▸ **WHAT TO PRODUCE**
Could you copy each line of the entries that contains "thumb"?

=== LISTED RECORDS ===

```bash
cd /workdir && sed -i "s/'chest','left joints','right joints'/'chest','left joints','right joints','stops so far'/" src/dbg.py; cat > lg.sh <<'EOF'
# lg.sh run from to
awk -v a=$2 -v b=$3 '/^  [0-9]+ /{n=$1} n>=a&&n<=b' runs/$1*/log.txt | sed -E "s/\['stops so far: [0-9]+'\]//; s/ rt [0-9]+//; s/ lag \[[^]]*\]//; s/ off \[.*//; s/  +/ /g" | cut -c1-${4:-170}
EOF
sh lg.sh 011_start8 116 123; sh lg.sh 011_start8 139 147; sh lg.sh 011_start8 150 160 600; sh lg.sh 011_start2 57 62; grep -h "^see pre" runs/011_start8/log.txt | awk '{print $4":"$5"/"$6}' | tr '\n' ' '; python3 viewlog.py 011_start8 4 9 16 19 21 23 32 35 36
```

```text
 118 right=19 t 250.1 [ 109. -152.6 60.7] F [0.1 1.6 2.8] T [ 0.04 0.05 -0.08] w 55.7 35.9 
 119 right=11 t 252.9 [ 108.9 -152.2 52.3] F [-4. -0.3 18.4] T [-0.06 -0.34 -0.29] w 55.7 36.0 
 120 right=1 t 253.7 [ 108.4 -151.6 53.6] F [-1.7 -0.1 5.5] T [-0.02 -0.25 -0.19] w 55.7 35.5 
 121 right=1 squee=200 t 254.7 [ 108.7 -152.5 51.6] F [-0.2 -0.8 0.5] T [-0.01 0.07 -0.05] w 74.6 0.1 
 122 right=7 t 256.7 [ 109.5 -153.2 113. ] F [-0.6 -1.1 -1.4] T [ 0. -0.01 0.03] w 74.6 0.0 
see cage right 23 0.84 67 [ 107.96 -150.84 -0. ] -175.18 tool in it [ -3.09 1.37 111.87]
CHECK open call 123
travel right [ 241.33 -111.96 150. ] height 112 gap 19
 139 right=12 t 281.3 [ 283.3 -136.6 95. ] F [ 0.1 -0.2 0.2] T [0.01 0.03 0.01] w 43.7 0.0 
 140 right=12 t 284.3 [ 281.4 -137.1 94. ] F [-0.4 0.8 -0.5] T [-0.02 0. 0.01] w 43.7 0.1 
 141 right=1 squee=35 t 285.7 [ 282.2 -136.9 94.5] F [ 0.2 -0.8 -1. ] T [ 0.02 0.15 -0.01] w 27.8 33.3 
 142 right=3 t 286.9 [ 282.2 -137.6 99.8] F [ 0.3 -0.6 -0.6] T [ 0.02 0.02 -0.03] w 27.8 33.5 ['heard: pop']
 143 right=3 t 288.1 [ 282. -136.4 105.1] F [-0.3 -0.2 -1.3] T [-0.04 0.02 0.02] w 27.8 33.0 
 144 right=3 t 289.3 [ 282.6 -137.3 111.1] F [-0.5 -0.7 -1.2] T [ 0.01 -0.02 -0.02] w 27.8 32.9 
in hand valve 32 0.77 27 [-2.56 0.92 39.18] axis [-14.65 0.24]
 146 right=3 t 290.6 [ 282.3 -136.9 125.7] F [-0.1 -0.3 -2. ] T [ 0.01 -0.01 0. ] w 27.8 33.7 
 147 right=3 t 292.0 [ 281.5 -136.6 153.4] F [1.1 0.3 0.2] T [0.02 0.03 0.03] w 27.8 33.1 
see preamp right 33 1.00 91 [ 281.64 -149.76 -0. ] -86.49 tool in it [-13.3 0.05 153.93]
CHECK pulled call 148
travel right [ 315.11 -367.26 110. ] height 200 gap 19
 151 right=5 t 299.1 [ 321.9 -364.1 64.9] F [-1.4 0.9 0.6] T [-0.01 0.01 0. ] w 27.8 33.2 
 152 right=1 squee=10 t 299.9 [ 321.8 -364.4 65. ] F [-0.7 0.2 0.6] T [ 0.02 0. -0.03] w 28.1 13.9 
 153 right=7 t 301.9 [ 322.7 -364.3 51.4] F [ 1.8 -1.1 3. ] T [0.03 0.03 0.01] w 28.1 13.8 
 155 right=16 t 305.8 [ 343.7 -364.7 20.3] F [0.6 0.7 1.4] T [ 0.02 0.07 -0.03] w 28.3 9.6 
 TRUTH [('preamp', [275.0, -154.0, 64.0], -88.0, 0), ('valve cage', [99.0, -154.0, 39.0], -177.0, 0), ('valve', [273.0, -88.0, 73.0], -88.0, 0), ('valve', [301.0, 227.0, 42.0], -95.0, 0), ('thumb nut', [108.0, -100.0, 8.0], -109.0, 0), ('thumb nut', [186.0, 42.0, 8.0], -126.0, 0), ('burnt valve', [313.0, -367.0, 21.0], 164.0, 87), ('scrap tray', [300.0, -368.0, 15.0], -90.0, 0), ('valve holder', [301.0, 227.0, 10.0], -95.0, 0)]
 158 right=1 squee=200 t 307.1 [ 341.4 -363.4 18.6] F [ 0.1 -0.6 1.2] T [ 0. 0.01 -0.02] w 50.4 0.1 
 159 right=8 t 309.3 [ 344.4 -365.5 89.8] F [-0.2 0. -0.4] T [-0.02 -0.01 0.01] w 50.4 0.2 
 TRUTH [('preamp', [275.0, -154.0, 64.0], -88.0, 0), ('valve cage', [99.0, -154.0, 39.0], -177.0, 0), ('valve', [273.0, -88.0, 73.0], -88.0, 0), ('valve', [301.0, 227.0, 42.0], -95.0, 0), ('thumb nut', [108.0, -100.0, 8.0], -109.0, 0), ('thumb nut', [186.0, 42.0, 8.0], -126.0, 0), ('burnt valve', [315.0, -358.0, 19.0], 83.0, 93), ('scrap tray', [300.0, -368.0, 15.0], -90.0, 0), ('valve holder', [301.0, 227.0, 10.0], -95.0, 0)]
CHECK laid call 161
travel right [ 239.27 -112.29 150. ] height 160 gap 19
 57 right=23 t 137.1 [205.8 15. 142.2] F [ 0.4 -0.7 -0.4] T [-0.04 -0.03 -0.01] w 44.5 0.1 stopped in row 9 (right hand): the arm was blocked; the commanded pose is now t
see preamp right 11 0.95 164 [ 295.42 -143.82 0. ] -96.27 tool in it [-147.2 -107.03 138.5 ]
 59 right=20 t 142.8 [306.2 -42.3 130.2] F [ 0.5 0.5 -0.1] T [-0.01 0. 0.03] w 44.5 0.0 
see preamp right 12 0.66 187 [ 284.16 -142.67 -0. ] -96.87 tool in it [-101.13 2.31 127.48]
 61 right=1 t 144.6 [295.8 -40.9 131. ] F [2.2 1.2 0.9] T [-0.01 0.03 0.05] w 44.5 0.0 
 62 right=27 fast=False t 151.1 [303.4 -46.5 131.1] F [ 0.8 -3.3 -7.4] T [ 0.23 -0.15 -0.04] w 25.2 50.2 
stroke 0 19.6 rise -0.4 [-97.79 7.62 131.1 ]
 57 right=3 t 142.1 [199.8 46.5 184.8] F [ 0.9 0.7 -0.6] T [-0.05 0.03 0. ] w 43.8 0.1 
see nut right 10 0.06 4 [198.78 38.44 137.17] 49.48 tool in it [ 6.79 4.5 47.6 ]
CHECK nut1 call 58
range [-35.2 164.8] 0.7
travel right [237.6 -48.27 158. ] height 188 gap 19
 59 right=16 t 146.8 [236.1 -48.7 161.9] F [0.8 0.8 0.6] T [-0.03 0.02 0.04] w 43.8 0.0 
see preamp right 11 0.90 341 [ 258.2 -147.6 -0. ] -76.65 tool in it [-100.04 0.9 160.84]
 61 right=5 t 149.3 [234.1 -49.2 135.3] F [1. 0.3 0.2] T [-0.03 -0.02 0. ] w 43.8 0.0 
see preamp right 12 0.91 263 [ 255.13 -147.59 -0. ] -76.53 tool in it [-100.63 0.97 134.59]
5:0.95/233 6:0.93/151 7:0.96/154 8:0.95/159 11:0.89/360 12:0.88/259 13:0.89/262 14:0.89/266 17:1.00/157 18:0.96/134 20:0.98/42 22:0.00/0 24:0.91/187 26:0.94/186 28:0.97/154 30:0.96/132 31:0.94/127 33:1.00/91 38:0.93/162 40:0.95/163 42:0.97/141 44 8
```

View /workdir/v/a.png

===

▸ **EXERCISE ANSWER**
 TRUTH [('preamp', [275.0, -154.0, 64.0], -88.0, 0), ('valve cage', [99.0, -154.0, 39.0], -177.0, 0), ('valve', [273.0, -88.0, 73.0], -88.0, 0), ('valve', [301.0, 227.0, 42.0], -95.0, 0), ('thumb nut', [108.0, -100.0, 8.0], -109.0, 0), ('thumb nut', [186.0, 42.0, 8.0], -126.0, 0), ('burnt valve', [313.0, -367.0, 21.0], 164.0, 87), ('scrap tray', [300.0, -368.0, 15.0], -90.0, 0), ('valve holder', [301.0, 227.0, 10.0], -95.0, 0)]
 TRUTH [('preamp', [275.0, -154.0, 64.0], -88.0, 0), ('valve cage', [99.0, -154.0, 39.0], -177.0, 0), ('valve', [273.0, -88.0, 73.0], -88.0, 0), ('valve', [301.0, 227.0, 42.0], -95.0, 0), ('thumb nut', [108.0, -100.0, 8.0], -109.0, 0), ('thumb nut', [186.0, 42.0, 8.0], -126.0, 0), ('burnt valve', [315.0, -358.0, 19.0], 83.0, 93), ('scrap tray', [300.0, -368.0, 15.0], -90.0, 0), ('valve holder', [301.0, 227.0, 10.0], -95.0, 0)]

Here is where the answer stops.